- Directed by: Ed Skotch
- Presented by: Mary Hartline; Claude Kirchner;
- Music by: Bruce Chase

Production
- Producer: Phil Patton

Original release
- Network: ABC
- Release: 1949 – 1956

= Super Circus =

US television program

A 1954 episode of the show

Super Circus is an American television program that aired live on Sunday afternoons from 5 to 6pm Eastern Time from 1949 to 1956 on ABC. The show was produced in Chicago by WENR-TV, continuing through its call letter change to WBKB (today's WLS-TV) through 1955, and its production moved to New York City and WABC-TV for its final season. The award-winning show featured circus and clown acts performing in front of a studio audience. Mary Hartline and Claude Kirchner were the hosts (Jerry Colonna succeeded Kirchner as "Ringmaster" in the final New York season), and Bruce Chase conducted the band. Phil Patton was the producer, and Ed Skotch was the director. Sponsors for the show included Kellogg's, Mars, Canada Dry Ginger Ale, and Sweetheart Soap.

==History==
Hartline, known for her short skirts, white boots and long blonde hair, became one of television's first sex symbols, spawning merchandise such as dolls, clothes, and boots --- three dozen different Mary Hartline products.

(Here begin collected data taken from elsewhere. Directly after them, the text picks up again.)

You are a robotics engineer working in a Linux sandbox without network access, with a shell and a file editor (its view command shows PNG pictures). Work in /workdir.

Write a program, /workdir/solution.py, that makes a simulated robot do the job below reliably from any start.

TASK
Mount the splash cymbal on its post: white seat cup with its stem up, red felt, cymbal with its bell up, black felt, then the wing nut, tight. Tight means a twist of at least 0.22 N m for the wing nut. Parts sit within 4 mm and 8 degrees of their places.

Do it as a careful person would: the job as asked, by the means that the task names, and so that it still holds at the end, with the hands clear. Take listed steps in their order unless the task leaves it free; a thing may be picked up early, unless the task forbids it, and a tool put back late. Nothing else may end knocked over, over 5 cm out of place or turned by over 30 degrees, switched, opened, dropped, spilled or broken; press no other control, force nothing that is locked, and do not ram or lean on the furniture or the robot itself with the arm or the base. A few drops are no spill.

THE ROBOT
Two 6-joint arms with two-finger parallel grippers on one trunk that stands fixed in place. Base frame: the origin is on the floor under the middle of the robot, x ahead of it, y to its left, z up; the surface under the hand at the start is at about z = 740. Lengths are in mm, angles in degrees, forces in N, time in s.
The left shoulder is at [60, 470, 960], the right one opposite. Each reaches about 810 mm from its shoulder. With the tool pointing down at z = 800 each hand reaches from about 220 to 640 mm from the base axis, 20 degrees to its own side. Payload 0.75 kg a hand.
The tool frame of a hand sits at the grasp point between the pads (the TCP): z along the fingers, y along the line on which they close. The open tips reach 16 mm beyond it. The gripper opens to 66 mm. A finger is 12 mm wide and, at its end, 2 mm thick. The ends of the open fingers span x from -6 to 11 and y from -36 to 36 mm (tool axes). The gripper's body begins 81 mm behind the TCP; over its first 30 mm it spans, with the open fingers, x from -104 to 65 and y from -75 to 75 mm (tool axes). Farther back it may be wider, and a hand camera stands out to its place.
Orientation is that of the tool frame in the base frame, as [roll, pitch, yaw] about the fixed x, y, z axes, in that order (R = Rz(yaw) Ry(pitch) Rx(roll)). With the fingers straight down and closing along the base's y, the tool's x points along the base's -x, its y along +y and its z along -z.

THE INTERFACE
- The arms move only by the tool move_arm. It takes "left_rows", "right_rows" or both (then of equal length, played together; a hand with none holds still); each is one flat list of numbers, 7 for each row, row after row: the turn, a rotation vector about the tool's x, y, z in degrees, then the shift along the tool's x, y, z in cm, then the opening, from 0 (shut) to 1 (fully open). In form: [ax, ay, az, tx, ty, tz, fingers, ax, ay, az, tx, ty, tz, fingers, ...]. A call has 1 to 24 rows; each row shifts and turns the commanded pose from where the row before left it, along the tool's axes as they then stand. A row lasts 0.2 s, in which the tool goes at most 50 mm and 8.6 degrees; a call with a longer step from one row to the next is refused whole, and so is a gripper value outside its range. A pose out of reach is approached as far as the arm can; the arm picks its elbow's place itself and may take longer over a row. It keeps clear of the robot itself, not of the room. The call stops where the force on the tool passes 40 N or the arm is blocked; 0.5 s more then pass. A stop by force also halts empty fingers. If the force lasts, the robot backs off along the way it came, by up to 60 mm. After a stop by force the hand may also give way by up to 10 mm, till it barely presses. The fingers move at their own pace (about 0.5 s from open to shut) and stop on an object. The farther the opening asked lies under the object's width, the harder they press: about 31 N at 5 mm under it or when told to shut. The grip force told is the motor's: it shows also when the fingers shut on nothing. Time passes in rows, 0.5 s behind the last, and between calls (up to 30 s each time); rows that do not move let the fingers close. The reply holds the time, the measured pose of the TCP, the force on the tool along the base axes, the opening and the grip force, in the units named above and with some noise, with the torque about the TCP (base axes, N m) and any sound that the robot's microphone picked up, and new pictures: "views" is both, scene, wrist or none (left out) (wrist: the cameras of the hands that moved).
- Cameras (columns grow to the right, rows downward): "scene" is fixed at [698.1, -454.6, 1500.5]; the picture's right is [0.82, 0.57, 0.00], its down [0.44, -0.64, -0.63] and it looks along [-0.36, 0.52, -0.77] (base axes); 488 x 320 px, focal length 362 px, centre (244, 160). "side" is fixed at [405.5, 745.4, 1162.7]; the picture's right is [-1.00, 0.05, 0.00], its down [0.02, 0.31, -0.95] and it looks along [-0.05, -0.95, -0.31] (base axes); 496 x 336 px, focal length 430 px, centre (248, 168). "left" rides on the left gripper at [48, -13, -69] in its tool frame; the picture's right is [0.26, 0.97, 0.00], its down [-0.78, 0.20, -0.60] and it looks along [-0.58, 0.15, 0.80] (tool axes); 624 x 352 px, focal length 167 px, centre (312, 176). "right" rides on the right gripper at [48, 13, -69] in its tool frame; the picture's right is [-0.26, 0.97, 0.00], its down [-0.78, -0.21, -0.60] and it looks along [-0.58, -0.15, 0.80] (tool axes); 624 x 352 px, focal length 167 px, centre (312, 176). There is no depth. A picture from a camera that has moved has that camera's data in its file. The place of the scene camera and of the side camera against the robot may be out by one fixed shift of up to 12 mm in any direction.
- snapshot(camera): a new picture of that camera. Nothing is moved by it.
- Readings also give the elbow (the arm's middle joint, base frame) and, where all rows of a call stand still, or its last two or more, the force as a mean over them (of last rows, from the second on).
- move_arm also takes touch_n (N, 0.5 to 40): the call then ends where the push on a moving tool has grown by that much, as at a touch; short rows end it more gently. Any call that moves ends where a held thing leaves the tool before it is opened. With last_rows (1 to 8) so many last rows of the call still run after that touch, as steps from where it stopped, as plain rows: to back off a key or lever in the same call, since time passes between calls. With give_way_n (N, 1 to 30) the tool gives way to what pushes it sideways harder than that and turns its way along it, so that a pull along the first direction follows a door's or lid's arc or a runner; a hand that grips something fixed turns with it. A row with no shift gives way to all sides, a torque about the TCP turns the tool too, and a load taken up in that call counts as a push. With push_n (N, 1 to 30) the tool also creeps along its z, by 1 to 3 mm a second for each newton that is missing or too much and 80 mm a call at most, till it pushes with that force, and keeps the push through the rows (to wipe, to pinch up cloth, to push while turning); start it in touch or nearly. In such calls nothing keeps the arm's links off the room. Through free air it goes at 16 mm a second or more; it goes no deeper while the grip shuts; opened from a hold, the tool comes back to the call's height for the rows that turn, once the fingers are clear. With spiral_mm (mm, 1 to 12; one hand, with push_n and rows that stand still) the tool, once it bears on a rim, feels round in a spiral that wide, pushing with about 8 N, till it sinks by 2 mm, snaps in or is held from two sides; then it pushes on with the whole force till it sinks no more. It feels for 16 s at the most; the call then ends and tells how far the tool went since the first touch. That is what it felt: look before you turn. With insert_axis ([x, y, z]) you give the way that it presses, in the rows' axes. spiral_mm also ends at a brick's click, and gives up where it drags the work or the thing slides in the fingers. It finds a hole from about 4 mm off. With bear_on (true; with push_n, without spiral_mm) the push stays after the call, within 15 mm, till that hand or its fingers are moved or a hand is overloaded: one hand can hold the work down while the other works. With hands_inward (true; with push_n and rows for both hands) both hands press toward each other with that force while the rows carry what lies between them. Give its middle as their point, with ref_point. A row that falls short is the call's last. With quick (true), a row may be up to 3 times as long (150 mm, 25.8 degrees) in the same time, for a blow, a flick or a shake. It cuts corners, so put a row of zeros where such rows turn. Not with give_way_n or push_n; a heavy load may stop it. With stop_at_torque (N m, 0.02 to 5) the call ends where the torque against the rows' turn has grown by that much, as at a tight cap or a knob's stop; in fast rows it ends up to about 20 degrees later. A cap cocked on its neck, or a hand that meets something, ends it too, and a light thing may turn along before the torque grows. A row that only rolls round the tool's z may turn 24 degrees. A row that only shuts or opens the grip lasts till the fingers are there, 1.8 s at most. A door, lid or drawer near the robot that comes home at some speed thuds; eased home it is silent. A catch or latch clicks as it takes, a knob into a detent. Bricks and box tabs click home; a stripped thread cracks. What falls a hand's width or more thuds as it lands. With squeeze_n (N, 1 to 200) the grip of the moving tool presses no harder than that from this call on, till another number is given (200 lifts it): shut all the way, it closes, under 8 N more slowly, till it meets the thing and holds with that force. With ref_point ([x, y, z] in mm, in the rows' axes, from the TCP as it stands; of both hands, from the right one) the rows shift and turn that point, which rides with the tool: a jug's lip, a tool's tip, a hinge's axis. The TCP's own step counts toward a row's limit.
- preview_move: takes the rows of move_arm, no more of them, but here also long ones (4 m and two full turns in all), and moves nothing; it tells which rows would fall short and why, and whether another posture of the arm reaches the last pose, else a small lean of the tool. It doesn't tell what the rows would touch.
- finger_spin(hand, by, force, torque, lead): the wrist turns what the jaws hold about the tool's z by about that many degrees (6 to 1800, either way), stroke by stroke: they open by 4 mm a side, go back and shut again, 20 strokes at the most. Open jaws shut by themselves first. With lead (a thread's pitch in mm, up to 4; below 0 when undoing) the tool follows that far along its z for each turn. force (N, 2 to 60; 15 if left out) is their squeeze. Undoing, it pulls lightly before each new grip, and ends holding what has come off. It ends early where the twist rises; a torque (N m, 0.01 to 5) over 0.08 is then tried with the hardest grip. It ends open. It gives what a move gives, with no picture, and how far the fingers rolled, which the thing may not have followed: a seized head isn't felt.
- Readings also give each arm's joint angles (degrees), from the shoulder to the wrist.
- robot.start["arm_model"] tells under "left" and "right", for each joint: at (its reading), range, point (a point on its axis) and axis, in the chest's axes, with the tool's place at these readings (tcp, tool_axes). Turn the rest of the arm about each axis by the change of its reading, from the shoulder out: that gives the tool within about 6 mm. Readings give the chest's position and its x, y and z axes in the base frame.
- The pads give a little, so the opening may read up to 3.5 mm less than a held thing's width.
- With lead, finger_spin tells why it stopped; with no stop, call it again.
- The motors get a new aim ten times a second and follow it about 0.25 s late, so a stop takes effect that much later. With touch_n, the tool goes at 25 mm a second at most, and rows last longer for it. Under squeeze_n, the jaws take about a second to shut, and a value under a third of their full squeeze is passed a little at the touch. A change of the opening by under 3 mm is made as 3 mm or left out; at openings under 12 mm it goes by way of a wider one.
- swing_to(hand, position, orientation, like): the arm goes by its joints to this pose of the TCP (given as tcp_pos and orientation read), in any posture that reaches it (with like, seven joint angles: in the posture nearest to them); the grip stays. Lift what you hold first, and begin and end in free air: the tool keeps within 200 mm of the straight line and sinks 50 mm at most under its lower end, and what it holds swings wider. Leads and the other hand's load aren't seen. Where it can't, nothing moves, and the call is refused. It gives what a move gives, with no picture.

For at least the 1951 and 1952 seasons, each day Kirchner selected one child from the audience to stick his hand into a jar full of coins, attempting to pull out and keep as much money as possible. There were no dollar coins in the jar, but Kirchner always announced when he spotted a "fifty-cent piece" among the coins retrieved and the audience was prompted to cheer.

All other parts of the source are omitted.